Web Socket is another communication technology, but it's designed for fast links between Web browsers and Web servers. Microsoft had raised security concerns, delaying Web Socket's arrival, but it's now spreading across browsers. "Now that security concerns with the Web Sockets spec are addressed, we've turned on this functionality by default in Opera 12.10 beta," Lawson said.

Also in the new beta is integration with Apple's OS X 10.8 Mountain Lion and Microsoft's Windows.

On Macs, Opera 12.10 supports Apple's Retina displays, notification system, and services for sharing information on social networks. Safari and Chrome have Retina support, and Mozilla is adding it.

On Windows 7 and 8, Opera 12.10 supports the pinch-to-zoom gesture and inertial scrolling, in which Web page content will appear to continue to move with its own momentum.

The moves are essential to keep Opera relevant in what's become a fiercely competitive browser market. Opera has clung to its 1.6 percent of usage on personal computers, according to Net Applications' statistics, but it's lost out in the mobile market more significantly with the rise of Apple and Google browsers.

As Google proved that the right product can carve a niche in the browser market, other competitors are jumping in, too. Yahoo launched its Axis browser for iOS earlier this year, for example. And now Russian search and portal site Yandex is trying as well with Yandex.Browser.

This browser is based on Chromium, the open-source foundation of Google's Chrome, but also draws on Opera's Turbo feature. That can speed Web performance in areas with slow or spotty networks by using Opera servers to boil down pages into smaller versions.

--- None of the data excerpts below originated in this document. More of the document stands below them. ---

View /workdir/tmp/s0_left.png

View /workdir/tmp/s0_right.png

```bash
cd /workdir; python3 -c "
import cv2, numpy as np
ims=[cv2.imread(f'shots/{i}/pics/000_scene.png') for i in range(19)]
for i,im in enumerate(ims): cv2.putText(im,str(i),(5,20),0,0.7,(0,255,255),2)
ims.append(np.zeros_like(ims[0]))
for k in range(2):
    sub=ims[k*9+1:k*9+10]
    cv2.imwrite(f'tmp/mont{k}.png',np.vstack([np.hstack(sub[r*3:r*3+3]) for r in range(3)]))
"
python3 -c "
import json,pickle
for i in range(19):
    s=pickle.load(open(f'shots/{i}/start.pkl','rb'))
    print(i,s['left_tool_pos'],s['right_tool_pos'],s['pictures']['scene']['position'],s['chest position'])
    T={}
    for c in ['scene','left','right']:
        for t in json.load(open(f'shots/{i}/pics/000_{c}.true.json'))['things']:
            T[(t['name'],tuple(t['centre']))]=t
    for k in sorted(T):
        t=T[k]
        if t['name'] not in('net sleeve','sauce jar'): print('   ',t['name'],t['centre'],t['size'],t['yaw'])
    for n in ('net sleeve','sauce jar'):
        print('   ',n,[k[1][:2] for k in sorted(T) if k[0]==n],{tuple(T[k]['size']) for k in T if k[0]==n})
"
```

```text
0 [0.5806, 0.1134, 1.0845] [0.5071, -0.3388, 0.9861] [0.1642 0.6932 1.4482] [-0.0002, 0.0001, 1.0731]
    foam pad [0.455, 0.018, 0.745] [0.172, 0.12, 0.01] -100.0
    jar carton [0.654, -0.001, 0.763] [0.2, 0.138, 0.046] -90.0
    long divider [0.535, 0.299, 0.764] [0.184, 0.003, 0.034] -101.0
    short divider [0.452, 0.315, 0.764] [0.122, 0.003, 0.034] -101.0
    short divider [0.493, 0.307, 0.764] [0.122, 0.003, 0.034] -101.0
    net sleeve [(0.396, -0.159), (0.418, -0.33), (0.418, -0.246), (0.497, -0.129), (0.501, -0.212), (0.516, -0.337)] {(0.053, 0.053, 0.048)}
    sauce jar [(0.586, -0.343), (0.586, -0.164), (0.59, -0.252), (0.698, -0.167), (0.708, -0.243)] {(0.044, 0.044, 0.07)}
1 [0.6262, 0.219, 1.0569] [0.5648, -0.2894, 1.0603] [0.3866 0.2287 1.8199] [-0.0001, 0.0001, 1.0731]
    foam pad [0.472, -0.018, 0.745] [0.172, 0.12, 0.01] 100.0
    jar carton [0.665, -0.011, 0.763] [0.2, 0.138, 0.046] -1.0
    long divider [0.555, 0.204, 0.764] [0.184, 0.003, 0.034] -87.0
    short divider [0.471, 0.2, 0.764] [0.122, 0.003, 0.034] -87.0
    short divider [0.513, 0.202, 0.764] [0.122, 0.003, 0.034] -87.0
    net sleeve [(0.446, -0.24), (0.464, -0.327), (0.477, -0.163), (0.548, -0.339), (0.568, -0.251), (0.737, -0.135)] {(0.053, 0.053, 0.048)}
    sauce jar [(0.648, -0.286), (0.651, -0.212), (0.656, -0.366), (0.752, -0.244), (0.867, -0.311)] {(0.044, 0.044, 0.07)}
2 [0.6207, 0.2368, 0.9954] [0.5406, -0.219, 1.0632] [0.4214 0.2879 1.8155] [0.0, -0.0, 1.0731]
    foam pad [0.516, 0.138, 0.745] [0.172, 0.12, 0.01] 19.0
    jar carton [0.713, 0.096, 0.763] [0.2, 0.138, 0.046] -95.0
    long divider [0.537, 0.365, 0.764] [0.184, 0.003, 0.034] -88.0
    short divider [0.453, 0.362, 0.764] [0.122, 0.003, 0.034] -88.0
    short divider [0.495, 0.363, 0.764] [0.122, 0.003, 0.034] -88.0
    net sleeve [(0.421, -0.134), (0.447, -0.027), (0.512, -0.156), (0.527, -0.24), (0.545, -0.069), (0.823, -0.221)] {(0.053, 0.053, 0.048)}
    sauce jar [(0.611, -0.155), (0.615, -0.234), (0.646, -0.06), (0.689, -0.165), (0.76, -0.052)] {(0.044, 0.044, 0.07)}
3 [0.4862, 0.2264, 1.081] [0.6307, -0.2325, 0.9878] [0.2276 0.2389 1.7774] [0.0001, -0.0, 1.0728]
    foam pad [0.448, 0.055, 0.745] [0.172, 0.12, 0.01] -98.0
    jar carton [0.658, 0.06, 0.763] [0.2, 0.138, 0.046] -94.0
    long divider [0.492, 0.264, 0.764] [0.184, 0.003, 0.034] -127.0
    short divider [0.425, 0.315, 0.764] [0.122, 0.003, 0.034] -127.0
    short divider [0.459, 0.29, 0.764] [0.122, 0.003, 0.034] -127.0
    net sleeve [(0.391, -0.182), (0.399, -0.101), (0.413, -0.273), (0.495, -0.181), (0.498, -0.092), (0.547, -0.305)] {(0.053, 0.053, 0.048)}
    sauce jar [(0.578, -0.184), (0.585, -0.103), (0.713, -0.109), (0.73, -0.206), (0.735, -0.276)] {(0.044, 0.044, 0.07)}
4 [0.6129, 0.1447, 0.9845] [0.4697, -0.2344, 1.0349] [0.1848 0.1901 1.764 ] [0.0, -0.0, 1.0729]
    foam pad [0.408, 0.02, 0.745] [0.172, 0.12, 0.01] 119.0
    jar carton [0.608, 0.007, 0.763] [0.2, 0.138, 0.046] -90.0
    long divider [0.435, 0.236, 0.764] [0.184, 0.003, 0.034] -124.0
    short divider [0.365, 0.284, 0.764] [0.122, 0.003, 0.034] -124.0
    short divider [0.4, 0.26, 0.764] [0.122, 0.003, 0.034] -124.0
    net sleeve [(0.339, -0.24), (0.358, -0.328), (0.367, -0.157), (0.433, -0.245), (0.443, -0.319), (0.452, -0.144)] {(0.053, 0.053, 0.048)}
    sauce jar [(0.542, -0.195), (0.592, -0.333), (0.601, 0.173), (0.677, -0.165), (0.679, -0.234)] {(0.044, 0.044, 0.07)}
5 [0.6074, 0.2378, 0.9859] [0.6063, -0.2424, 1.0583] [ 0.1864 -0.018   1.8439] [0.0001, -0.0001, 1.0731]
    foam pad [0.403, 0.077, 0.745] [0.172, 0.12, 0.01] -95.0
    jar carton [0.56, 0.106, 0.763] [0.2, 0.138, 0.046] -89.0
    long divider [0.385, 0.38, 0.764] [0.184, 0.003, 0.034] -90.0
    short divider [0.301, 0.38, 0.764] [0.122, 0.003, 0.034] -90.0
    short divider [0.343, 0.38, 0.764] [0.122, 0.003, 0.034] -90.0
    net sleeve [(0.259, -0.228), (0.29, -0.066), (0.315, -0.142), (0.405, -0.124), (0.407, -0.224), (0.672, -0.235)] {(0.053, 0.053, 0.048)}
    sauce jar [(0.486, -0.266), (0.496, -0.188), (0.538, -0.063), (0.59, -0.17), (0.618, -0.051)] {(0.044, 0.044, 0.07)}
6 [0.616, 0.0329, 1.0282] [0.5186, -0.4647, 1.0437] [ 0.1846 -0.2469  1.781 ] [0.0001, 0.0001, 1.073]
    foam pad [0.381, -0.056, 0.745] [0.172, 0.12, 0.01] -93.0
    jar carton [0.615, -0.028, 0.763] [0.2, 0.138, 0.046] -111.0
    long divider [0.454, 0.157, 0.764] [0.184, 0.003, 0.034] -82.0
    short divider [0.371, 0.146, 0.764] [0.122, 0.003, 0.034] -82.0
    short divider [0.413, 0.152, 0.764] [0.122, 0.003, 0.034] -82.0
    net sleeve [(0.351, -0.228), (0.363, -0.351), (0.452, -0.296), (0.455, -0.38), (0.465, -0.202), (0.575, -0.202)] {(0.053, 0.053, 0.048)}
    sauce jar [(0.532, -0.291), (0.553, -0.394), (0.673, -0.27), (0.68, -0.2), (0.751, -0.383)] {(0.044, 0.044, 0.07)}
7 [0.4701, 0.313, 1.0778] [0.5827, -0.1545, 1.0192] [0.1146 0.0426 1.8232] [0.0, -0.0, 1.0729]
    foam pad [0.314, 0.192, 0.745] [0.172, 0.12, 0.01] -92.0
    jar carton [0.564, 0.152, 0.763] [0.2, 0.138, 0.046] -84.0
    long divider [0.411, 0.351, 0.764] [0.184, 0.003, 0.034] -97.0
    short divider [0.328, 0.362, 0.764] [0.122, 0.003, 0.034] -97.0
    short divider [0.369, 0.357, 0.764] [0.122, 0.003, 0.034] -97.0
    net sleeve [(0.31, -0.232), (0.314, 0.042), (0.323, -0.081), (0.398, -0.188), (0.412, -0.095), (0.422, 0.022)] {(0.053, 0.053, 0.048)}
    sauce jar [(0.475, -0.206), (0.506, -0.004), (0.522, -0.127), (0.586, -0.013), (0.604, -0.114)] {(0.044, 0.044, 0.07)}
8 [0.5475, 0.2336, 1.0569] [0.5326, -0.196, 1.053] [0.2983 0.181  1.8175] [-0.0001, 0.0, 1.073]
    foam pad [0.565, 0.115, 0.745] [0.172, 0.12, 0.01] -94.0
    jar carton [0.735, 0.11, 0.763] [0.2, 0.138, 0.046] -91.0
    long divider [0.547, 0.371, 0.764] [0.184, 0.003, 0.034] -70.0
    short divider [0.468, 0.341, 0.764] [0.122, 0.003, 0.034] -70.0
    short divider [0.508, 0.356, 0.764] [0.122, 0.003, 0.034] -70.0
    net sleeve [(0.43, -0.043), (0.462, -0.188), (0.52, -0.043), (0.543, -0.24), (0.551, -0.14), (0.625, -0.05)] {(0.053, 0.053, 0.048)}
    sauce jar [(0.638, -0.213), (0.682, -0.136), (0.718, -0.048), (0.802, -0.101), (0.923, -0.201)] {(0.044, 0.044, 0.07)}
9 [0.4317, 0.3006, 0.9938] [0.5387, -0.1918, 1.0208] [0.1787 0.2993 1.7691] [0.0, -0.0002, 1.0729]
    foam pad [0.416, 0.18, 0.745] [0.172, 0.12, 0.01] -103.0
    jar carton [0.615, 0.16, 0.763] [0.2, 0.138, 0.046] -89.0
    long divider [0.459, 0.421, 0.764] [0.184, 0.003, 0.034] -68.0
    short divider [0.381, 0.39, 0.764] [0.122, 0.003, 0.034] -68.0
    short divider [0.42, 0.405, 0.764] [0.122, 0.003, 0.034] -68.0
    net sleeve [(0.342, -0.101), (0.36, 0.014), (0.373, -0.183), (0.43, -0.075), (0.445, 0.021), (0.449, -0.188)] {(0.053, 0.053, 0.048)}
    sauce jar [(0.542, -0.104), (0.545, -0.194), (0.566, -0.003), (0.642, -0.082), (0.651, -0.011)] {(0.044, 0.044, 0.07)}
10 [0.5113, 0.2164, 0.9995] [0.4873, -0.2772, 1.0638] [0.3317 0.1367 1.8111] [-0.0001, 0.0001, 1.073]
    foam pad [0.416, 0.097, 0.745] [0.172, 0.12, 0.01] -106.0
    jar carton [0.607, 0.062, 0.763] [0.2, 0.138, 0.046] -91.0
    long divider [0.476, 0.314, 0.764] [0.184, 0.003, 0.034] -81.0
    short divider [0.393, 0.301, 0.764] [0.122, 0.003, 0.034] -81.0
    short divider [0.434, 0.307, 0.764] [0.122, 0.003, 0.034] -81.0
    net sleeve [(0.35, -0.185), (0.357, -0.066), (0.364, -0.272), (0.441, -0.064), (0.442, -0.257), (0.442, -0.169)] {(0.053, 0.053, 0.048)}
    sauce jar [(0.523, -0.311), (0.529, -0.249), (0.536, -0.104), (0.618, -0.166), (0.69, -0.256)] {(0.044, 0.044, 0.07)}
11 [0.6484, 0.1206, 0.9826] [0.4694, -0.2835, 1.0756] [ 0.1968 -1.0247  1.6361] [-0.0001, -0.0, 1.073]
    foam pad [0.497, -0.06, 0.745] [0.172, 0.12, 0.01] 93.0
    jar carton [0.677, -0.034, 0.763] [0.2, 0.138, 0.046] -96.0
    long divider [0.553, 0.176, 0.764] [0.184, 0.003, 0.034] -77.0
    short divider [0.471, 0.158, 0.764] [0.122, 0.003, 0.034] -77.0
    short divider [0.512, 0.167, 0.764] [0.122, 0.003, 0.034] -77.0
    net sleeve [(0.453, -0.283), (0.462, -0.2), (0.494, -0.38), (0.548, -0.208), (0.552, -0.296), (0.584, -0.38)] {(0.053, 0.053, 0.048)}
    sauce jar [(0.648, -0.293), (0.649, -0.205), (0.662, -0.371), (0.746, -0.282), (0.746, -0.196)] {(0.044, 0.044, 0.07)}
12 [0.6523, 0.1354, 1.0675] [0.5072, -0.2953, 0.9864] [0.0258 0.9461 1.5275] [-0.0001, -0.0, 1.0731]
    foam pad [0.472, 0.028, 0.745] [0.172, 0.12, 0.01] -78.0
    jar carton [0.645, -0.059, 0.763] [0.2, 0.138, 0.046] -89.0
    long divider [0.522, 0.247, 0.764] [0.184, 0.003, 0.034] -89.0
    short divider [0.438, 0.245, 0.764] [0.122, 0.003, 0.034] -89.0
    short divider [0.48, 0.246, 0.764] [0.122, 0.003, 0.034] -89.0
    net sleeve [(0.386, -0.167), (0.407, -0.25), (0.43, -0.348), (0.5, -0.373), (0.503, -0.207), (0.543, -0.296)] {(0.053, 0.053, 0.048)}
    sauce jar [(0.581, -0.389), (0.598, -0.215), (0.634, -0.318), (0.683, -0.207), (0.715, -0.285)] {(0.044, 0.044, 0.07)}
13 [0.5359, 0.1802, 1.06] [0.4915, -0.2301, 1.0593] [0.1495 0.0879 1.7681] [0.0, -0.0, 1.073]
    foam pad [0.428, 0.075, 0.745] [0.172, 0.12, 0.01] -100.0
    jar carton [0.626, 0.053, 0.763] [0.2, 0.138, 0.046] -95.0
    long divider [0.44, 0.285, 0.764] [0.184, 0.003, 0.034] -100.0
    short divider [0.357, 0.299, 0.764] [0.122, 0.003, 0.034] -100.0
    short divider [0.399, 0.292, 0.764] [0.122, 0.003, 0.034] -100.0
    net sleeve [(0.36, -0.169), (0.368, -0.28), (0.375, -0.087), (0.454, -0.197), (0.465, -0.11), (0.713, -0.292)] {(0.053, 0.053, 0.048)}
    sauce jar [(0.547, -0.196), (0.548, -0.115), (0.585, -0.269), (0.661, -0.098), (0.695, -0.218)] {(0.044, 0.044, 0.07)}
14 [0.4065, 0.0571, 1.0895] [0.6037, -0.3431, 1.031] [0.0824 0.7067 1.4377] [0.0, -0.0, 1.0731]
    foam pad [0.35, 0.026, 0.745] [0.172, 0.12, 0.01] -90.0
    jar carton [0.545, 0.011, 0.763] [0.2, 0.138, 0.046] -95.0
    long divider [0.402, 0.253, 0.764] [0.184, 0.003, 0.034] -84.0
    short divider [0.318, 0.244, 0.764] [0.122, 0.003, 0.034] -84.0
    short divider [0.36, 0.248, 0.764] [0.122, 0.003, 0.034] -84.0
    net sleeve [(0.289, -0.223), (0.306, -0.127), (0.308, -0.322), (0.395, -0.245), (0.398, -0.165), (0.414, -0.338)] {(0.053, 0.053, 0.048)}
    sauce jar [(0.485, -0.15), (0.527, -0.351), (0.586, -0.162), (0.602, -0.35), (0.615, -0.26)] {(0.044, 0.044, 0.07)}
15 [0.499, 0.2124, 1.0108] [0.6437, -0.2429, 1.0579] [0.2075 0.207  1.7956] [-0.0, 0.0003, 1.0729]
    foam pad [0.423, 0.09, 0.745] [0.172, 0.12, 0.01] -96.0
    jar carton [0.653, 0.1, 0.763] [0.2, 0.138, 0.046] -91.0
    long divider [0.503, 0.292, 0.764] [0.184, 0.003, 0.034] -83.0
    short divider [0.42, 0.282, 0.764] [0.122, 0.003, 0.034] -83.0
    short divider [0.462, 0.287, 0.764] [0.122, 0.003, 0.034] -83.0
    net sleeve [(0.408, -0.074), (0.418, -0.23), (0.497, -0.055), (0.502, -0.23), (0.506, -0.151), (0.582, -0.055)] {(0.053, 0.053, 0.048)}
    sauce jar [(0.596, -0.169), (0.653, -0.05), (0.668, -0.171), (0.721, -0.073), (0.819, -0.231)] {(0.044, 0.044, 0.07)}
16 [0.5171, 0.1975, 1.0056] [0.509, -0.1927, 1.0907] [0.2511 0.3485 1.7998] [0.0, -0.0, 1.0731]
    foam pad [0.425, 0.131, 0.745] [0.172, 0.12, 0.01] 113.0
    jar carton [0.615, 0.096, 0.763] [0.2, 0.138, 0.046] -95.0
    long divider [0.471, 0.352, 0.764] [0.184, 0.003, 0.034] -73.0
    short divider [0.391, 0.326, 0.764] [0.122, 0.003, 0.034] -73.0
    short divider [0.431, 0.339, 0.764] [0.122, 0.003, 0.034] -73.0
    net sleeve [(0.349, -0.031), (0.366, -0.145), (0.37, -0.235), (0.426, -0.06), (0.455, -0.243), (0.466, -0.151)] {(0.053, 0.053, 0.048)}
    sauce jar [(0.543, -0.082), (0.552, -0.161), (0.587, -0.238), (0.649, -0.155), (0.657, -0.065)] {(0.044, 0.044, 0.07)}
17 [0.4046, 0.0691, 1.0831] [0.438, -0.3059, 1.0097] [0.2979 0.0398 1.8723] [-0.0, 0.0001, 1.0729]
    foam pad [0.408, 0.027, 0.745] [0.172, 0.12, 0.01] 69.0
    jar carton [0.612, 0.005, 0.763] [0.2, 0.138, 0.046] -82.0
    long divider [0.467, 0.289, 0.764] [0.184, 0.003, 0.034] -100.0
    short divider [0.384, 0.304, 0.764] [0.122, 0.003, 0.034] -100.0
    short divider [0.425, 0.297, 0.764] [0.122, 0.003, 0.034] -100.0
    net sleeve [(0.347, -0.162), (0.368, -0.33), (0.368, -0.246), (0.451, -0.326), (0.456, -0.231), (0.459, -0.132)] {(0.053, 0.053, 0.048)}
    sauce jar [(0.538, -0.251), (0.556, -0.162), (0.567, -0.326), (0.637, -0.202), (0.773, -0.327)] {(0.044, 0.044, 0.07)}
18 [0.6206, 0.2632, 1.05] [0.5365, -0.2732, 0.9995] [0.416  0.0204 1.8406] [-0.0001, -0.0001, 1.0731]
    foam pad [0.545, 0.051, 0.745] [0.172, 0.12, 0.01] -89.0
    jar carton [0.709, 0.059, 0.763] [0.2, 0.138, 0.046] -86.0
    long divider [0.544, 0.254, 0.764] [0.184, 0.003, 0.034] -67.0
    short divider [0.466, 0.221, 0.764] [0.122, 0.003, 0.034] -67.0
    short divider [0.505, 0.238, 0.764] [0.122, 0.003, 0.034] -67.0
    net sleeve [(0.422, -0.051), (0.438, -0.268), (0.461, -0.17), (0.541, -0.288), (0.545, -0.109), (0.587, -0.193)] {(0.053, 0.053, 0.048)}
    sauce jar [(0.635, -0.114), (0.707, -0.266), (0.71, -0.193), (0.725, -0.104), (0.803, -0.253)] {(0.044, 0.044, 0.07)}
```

Yandex points to the combination search and address bar, a feature that Chrome brought to the mainstream. It's a natural feature for any search engine to like: browsers can drive a significant amount of search traffic. And when that traffic comes directly from a company's own browser, it doesn't have to share resulting ad revenue with another Web site or software maker that was responsible for the traffic.

Opera Software logo

Also supported in Opera 12.10:

• The page visibility interface, which lets Web pages that aren't visible on the screen go into a power-saving idle state.

ICC v4 color profiles, which can make photos look better.

• CSS styling effects -- transitions, transforms, gradients, and animations -- invoked by Web programmers without using a prefix. Prefixes take the form of such -o for Opera and -webkit for browsers like Chrome and Safari based on the WebKit browser engine, and the prefixes let programmers use features that may not be standard. Those CSS features now are, though, so browser makers are letting programmers use the simpler unprefixed versions.

• Webkit prefix support for some CSS effects. This controversial step is geared to handle Web pages coded as if the CSS feature is available only for WebKit browsers.